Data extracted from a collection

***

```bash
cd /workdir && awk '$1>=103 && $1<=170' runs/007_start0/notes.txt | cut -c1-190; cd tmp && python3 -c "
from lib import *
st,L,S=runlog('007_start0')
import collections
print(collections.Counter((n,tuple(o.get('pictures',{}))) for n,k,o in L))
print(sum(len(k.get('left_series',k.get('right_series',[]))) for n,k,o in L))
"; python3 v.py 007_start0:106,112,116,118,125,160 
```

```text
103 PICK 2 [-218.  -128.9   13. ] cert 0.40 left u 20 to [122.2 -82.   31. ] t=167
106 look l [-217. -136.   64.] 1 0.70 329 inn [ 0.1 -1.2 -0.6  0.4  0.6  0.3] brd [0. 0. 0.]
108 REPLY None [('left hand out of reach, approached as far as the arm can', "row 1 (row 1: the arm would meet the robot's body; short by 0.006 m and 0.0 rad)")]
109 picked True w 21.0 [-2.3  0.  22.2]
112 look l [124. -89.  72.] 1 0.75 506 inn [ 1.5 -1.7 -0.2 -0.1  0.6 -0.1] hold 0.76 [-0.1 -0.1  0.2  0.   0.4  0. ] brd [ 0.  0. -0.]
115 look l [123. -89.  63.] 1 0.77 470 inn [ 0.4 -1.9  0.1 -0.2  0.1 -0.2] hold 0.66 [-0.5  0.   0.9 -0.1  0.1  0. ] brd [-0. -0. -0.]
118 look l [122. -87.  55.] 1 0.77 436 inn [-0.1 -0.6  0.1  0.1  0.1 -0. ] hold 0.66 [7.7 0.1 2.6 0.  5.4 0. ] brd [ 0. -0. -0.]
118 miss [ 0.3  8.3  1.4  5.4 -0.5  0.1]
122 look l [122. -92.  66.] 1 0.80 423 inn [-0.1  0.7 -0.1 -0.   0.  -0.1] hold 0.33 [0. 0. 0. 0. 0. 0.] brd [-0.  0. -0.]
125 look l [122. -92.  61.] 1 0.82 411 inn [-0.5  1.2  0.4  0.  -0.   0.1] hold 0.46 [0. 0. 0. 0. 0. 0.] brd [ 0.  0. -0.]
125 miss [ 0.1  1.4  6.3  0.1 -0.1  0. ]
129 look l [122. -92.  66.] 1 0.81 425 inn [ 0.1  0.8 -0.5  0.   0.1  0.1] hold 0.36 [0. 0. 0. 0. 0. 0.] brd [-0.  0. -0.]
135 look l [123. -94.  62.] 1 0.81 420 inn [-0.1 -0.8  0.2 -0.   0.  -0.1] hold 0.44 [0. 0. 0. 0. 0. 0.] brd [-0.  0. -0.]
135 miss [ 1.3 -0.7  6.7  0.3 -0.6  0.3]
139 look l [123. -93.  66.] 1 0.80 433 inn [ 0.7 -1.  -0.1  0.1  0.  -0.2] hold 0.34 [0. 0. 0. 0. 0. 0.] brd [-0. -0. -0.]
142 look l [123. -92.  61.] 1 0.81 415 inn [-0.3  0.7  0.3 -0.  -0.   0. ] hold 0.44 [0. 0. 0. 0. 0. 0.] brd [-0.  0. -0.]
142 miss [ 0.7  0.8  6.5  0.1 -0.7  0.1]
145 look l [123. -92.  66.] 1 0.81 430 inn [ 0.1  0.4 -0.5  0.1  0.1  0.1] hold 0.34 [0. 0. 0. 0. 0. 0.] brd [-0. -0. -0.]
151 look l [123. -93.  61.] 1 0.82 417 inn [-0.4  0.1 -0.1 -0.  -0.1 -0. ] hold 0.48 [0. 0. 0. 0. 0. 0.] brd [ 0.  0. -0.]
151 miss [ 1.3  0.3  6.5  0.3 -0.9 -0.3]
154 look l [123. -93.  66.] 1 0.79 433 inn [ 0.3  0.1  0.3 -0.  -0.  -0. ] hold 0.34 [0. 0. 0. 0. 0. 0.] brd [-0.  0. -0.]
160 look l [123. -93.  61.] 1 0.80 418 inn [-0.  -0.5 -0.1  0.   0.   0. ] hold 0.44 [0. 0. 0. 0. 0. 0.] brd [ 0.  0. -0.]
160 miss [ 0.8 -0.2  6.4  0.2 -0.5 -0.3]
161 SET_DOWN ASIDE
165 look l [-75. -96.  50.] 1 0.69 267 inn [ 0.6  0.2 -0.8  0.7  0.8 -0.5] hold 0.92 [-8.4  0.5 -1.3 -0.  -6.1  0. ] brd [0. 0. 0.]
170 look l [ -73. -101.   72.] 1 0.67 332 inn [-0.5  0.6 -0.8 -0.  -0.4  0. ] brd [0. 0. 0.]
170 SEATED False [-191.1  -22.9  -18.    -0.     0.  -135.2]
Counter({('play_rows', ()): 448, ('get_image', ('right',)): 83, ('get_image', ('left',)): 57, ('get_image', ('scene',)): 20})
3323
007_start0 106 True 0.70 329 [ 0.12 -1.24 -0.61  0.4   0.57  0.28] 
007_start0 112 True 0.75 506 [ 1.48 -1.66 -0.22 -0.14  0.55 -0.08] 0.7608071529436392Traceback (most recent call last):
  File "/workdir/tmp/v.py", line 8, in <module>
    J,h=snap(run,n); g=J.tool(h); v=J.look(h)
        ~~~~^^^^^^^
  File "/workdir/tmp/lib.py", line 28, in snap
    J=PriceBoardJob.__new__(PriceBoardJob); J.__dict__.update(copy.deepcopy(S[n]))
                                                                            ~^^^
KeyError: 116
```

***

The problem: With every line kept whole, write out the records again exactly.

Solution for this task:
```bash
cd /workdir && awk '$1>=103 && $1<=170' runs/007_start0/notes.txt | cut -c1-190; cd tmp && python3 -c "
from lib import *
st,L,S=runlog('007_start0')
import collections
print(collections.Counter((n,tuple(o.get('pictures',{}))) for n,k,o in L))
print(sum(len(k.get('left_series',k.get('right_series',[]))) for n,k,o in L))
"; python3 v.py 007_start0:106,112,116,118,125,160 
```

```text
103 PICK 2 [-218.  -128.9   13. ] cert 0.40 left u 20 to [122.2 -82.   31. ] t=167
106 look l [-217. -136.   64.] 1 0.70 329 inn [ 0.1 -1.2 -0.6  0.4  0.6  0.3] brd [0. 0. 0.]
108 REPLY None [('left hand out of reach, approached as far as the arm can', "row 1 (row 1: the arm would meet the robot's body; short by 0.006 m and 0.0 rad)")]
109 picked True w 21.0 [-2.3  0.  22.2]
112 look l [124. -89.  72.] 1 0.75 506 inn [ 1.5 -1.7 -0.2 -0.1  0.6 -0.1] hold 0.76 [-0.1 -0.1  0.2  0.   0.4  0. ] brd [ 0.  0. -0.]
115 look l [123. -89.  63.] 1 0.77 470 inn [ 0.4 -1.9  0.1 -0.2  0.1 -0.2] hold 0.66 [-0.5  0.   0.9 -0.1  0.1  0. ] brd [-0. -0. -0.]
118 look l [122. -87.  55.] 1 0.77 436 inn [-0.1 -0.6  0.1  0.1  0.1 -0. ] hold 0.66 [7.7 0.1 2.6 0.  5.4 0. ] brd [ 0. -0. -0.]
118 miss [ 0.3  8.3  1.4  5.4 -0.5  0.1]
122 look l [122. -92.  66.] 1 0.80 423 inn [-0.1  0.7 -0.1 -0.   0.  -0.1] hold 0.33 [0. 0. 0. 0. 0. 0.] brd [-0.  0. -0.]
125 look l [122. -92.  61.] 1 0.82 411 inn [-0.5  1.2  0.4  0.  -0.   0.1] hold 0.46 [0. 0. 0. 0. 0. 0.] brd [ 0.  0. -0.]
125 miss [ 0.1  1.4  6.3  0.1 -0.1  0. ]
129 look l [122. -92.  66.] 1 0.81 425 inn [ 0.1  0.8 -0.5  0.   0.1  0.1] hold 0.36 [0. 0. 0. 0. 0. 0.] brd [-0.  0. -0.]
135 look l [123. -94.  62.] 1 0.81 420 inn [-0.1 -0.8  0.2 -0.   0.  -0.1] hold 0.44 [0. 0. 0. 0. 0. 0.] brd [-0.  0. -0.]
135 miss [ 1.3 -0.7  6.7  0.3 -0.6  0.3]
139 look l [123. -93.  66.] 1 0.80 433 inn [ 0.7 -1.  -0.1  0.1  0.  -0.2] hold 0.34 [0. 0. 0. 0. 0. 0.] brd [-0. -0. -0.]
142 look l [123. -92.  61.] 1 0.81 415 inn [-0.3  0.7  0.3 -0.  -0.   0. ] hold 0.44 [0. 0. 0. 0. 0. 0.] brd [-0.  0. -0.]
142 miss [ 0.7  0.8  6.5  0.1 -0.7  0.1]
145 look l [123. -92.  66.] 1 0.81 430 inn [ 0.1  0.4 -0.5  0.1  0.1  0.1] hold 0.34 [0. 0. 0. 0. 0. 0.] brd [-0. -0. -0.]
151 look l [123. -93.  61.] 1 0.82 417 inn [-0.4  0.1 -0.1 -0.  -0.1 -0. ] hold 0.48 [0. 0. 0. 0. 0. 0.] brd [ 0.  0. -0.]
151 miss [ 1.3  0.3  6.5  0.3 -0.9 -0.3]
154 look l [123. -93.  66.] 1 0.79 433 inn [ 0.3  0.1  0.3 -0.  -0.  -0. ] hold 0.34 [0. 0. 0. 0. 0. 0.] brd [-0.  0. -0.]
160 look l [123. -93.  61.] 1 0.80 418 inn [-0.  -0.5 -0.1  0.   0.   0. ] hold 0.44 [0. 0. 0. 0. 0. 0.] brd [ 0.  0. -0.]
160 miss [ 0.8 -0.2  6.4  0.2 -0.5 -0.3]
161 SET_DOWN ASIDE
165 look l [-75. -96.  50.] 1 0.69 267 inn [ 0.6  0.2 -0.8  0.7  0.8 -0.5] hold 0.92 [-8.4  0.5 -1.3 -0.  -6.1  0. ] brd [0. 0. 0.]
170 look l [ -73. -101.   72.] 1 0.67 332 inn [-0.5  0.6 -0.8 -0.  -0.4  0. ] brd [0. 0. 0.]
170 SEATED False [-191.1  -22.9  -18.    -0.     0.  -135.2]
Counter({('play_rows', ()): 448, ('get_image', ('right',)): 83, ('get_image', ('left',)): 57, ('get_image', ('scene',)): 20})
3323
007_start0 106 True 0.70 329 [ 0.12 -1.24 -0.61  0.4   0.57  0.28] 
007_start0 112 True 0.75 506 [ 1.48 -1.66 -0.22 -0.14  0.55 -0.08] 0.7608071529436392Traceback (most recent call last):
  File "/workdir/tmp/v.py", line 8, in <module>
    J,h=snap(run,n); g=J.tool(h); v=J.look(h)
        ~~~~^^^^^^^
  File "/workdir/tmp/lib.py", line 28, in snap
    J=PriceBoardJob.__new__(PriceBoardJob); J.__dict__.update(copy.deepcopy(S[n]))
                                                                            ~^^^
KeyError: 116
```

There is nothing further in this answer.